In the most of existing ML methodologies for supervised and semi-supervised learning, they aim to fit a model that minimizes the loss function while satisfying specific constraints, such as regularization or inherent limitation of each modeling approach. When the training is done, perhaps showing enough evidence that the loss is converged, we normally evaluate with traditional ML evaluation criteria, such as AUROC, AUPRC, or F1. This is a common quantitative means to estimate how well the model performs when it encounters new instances.
In addition to those common language talking about model’s performance in general, the model need to ensure that predicted risks are concordant to medical consensus. When models can ensure that the predicted risks are concordant to gold standard measures used for diagnoses, it will gain more interst from clinicians, thereby opening up some potential opportunities to deploy ML models in the practice. It will help physicians to understand better on how they should percieve the predicted risk for the practice.

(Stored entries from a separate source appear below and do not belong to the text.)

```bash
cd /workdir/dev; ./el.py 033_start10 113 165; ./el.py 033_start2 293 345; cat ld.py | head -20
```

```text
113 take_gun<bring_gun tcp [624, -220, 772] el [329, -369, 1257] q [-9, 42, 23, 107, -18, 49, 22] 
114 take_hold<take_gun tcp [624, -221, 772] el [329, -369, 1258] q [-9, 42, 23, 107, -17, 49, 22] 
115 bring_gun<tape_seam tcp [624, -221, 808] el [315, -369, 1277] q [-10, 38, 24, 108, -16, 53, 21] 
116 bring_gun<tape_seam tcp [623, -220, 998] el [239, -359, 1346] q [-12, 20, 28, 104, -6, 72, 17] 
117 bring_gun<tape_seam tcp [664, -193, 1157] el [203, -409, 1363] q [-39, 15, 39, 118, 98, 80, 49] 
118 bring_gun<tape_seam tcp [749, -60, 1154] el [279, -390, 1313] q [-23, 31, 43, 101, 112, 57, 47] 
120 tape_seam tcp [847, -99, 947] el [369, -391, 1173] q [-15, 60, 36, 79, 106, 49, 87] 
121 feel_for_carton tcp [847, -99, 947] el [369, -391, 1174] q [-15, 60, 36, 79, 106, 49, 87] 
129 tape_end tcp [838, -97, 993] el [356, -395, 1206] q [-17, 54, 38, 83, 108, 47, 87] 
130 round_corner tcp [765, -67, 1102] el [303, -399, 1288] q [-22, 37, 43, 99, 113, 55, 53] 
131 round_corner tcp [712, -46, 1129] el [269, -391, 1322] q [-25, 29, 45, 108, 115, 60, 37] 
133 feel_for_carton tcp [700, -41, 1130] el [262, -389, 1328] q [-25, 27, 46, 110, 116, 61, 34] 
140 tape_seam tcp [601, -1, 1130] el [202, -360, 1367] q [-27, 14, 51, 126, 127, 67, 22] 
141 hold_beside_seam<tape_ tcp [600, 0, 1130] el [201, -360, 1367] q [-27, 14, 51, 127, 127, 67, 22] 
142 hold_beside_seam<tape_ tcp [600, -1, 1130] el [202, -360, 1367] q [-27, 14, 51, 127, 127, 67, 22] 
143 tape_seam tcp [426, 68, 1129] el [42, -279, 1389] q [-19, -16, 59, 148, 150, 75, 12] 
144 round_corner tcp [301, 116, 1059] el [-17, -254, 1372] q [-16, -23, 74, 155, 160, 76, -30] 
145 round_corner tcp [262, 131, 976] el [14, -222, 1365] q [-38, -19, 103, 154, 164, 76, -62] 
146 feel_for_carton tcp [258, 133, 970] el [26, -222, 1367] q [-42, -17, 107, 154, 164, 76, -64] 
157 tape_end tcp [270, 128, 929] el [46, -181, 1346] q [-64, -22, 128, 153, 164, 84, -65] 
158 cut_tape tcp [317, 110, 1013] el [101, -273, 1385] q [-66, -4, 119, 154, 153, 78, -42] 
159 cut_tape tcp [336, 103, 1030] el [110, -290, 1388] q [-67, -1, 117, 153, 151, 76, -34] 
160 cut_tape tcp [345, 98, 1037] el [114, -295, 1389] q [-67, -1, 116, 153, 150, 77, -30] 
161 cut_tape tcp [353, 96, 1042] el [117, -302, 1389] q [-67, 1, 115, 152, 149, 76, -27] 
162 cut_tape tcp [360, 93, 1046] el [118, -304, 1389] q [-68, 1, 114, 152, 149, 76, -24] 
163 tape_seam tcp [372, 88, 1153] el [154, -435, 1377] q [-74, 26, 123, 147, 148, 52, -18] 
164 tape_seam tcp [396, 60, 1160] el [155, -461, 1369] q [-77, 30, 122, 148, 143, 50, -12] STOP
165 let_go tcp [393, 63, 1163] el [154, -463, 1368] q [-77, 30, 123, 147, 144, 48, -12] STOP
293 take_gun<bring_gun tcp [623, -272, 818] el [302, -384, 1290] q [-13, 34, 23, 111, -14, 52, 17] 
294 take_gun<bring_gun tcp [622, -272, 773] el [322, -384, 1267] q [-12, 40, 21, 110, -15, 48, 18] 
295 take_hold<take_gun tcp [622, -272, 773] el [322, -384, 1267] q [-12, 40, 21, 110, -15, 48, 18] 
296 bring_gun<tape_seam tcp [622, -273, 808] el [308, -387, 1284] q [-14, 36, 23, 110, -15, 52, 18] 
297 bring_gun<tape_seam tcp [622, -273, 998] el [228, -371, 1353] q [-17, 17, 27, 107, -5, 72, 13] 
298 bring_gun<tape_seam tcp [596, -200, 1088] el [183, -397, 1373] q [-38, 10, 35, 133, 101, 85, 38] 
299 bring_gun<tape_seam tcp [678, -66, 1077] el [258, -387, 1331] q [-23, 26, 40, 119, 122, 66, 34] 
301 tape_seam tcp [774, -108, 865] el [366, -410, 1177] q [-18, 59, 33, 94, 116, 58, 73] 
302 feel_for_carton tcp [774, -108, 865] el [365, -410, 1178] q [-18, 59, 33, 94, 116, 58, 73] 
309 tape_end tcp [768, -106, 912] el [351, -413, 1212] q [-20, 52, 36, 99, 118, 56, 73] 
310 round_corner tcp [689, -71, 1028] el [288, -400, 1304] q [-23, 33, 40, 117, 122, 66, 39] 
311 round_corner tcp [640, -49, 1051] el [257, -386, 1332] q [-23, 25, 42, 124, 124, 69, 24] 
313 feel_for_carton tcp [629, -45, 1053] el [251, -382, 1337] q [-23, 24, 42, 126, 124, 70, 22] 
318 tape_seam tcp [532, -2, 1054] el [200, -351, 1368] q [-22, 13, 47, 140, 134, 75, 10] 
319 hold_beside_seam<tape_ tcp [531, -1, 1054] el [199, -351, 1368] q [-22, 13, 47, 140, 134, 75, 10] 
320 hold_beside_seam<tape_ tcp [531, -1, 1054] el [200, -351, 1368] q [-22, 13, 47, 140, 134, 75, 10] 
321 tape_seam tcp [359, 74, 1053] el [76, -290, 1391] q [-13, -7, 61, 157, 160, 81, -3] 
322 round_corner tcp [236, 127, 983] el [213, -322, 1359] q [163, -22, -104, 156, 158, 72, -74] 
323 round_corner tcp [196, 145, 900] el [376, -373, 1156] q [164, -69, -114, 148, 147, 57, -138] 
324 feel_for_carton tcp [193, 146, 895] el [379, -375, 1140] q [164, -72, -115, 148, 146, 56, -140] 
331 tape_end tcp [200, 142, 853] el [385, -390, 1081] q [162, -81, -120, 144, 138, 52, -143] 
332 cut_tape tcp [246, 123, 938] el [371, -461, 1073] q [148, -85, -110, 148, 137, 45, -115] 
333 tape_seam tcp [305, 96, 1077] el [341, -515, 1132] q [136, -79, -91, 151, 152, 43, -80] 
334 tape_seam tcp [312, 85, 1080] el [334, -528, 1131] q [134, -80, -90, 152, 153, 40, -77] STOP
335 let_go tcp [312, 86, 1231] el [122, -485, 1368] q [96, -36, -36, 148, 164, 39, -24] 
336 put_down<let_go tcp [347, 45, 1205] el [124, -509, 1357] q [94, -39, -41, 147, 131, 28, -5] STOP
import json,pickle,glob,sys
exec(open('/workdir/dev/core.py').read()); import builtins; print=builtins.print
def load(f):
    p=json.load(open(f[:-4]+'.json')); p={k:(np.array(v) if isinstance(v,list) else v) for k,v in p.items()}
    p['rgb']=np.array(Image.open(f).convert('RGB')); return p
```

Identifying gold standard measures for diseases are challenging. I personally believe, and was taught, the best source of such information was from clinical guidelines. Still, there are more than one guidelines for one disease. For example, AHA and ESC have separate clinical guideline for acute heart failure. I just briefly went over the contents but I believe they didn’t published as one clinical guideline because they might have some conflict on some contents (e.g., the definition of acute heart failure, or level of evidence for recommendations). Therefore, as a researcher who don’t have medical training, should decide which guideline I should follow for my research with limited medical knowledge. I believe this heterogeniety for contents in clinical guideline should vary more for diseases that consensus is less converged.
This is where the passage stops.